By 2017, the Thompson Divide was no longer in imminent peril. However, because the Thompson Divide sits atop pockets of natural gas it has retained the attention of oil and gas proponents — including the Colorado Oil and Gas Association — who are resistant to prohibiting drilling there. That’s one of the reasons this region hasn’t received permanent protection.
State leaders, such as Democrats U.S. Sen. Michael Bennet and U.S. Rep. Joe Neguse, have attempted to permanently protect the area by passing the Thompson Divide Withdrawal and Protection Act, which was later incorporated into the Colorado Outdoor Recreation and Economy — or CORE — Act. Unfortunately, the CORE Act has not yet passed, leaving the Thompson Divide vulnerable to future oil and gas extraction.
That is, until the CORE Act’s champions, including Bennet, Hickenlooper, Neguse and Gov. Jared Polis, urged the Biden administration to advance needed protections for some areas included in the bill. The designation of the Camp Hale-Continental Divide National Monument is monumental. The proposed 20-year mineral withdrawal from the Thompson Divide is no less significant.

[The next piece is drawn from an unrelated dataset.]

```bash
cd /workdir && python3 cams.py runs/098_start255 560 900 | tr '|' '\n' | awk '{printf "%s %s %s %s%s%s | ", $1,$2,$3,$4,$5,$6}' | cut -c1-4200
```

The proposal doesn’t have the permanence that passing the CORE Act would, but it does offer a temporary solution. Through a public comment period and an upcoming environmental impact analysis, the Biden administration will determine whether the 20-year mineral withdrawal proposal should be accepted. At the end of the day, the future of the Thompson Divide should be determined by local communities that rely on it for their livelihoods — not the bottom line of oil and gas companies.